Debt repayment problem

PAKISTAN owes the world about $100 billion and has to repay $21bn to foreign lenders during the current fiscal year. And during the next three years, it will have to return similar or larger amounts each year totalling about $70bn. So what happens four years from now? Will we have repaid about $90bn to our creditors and owe only $10bn? Unfortunately, no. We have no resources to repay our lenders. We will just have to try to borrow from one creditor to pay off another. Hence four years from now, we will have to repay the world more than $21bn we have to pay this year, and a little more each year after that. Therefore, Pakistan will continue to slide more and more into debt, unless we try a novel idea: export more and run a current account surplus. Then and only then will we be able to pay back the world without borrowing from someone.
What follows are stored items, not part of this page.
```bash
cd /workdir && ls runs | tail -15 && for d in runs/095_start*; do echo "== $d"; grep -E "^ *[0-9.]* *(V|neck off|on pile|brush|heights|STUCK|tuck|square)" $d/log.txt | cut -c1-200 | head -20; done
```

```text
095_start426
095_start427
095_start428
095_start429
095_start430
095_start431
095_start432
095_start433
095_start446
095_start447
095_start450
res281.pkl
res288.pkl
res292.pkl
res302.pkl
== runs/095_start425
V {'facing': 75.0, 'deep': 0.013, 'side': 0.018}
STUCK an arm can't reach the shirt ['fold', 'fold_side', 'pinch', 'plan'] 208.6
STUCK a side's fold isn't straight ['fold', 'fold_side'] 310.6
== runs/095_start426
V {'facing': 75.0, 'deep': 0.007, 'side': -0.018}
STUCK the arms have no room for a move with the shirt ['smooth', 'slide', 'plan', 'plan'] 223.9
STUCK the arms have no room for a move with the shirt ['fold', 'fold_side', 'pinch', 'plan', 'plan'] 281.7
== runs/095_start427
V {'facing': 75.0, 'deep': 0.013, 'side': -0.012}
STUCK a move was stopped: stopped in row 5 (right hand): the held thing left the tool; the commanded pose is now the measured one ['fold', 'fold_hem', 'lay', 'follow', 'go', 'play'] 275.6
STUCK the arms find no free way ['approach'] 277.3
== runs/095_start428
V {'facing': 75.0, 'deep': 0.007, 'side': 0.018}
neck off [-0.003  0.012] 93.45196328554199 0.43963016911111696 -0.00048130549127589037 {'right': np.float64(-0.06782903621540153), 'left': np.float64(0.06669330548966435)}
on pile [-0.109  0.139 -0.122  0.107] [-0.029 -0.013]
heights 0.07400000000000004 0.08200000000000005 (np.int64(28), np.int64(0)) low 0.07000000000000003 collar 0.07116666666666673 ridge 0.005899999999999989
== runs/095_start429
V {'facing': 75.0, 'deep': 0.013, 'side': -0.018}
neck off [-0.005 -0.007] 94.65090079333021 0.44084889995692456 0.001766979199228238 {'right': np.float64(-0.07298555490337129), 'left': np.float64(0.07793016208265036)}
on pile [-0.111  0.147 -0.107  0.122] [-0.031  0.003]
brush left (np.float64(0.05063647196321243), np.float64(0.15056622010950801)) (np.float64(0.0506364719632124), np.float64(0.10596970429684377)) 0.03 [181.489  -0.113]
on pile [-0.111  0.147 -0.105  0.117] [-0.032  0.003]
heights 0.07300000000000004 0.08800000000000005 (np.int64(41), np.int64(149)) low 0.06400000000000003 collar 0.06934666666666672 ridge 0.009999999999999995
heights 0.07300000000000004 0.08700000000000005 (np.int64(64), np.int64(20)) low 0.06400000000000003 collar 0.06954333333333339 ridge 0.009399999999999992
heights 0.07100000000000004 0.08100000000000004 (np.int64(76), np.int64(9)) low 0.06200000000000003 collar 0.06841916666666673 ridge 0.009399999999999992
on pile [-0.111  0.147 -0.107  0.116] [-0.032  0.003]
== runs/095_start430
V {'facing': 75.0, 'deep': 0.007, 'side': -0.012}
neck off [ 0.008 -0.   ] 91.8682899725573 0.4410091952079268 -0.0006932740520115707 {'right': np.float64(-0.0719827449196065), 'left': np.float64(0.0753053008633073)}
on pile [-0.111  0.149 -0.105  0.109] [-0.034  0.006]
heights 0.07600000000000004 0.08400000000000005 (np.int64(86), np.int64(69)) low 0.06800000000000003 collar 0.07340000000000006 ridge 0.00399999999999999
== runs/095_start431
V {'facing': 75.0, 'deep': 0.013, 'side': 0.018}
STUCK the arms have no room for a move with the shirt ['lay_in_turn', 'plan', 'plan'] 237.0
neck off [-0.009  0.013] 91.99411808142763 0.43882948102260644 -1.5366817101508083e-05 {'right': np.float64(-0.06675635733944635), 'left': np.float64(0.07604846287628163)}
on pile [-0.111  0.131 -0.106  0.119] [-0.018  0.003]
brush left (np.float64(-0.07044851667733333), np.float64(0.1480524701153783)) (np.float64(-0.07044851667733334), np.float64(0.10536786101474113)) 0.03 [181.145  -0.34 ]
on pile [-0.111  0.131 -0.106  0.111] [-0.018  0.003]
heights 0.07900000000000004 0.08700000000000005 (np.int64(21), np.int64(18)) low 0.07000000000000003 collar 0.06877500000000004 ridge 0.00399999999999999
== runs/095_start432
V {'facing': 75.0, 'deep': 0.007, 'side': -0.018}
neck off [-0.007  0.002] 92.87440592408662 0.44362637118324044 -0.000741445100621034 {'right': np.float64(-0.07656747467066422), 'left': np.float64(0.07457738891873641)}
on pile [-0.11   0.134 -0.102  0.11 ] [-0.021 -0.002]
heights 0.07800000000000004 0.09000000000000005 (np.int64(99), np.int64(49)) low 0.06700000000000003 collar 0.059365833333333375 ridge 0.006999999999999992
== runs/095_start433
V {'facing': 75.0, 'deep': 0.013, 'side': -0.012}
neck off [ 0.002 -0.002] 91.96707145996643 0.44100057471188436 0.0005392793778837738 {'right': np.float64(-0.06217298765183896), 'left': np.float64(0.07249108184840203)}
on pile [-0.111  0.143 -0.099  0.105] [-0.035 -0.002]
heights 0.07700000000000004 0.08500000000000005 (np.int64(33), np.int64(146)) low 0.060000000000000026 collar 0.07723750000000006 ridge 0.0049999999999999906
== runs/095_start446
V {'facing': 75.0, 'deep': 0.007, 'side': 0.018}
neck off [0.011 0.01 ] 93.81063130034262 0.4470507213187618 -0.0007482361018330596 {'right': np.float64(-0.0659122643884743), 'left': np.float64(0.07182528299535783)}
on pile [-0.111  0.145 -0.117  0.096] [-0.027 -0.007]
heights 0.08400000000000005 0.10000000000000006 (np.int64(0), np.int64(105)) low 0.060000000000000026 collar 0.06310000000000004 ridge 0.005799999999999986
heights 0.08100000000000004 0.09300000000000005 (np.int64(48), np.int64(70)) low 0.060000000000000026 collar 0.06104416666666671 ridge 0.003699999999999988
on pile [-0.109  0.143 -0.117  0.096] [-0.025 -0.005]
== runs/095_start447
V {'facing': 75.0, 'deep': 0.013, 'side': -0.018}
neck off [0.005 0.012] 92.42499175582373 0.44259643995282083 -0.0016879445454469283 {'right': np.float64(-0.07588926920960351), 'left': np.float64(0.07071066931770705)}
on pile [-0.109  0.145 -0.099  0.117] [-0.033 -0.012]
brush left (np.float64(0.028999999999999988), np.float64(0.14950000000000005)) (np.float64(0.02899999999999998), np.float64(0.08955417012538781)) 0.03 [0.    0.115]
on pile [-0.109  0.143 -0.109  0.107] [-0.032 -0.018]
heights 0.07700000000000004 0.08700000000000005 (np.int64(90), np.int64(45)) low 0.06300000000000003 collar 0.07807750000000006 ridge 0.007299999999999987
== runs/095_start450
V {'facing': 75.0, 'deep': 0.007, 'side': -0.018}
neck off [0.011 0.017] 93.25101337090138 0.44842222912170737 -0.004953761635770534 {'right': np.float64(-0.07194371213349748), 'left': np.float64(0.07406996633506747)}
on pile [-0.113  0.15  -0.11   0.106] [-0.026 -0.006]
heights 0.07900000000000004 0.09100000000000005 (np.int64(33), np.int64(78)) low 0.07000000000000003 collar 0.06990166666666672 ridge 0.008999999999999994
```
But until then we are in a tight spot. To understand how we got to this predicament, let’s back up a bit. When Pakistan became part of the war against Al Qaeda and their Afghan Taliban protectors, much of our external debt owed to the West was written off. So we were left with considerably reduced debt repayments and our foreign exchange requirements shrank. Four years from now, we will have to repay the world more than $21bn we have to pay this year. Our primary need for foreign exchange after 2002 was to finance our current account deficit, which is the excess of imports over exports and remittances. As we accumulated CADs every year, our debt increased every year.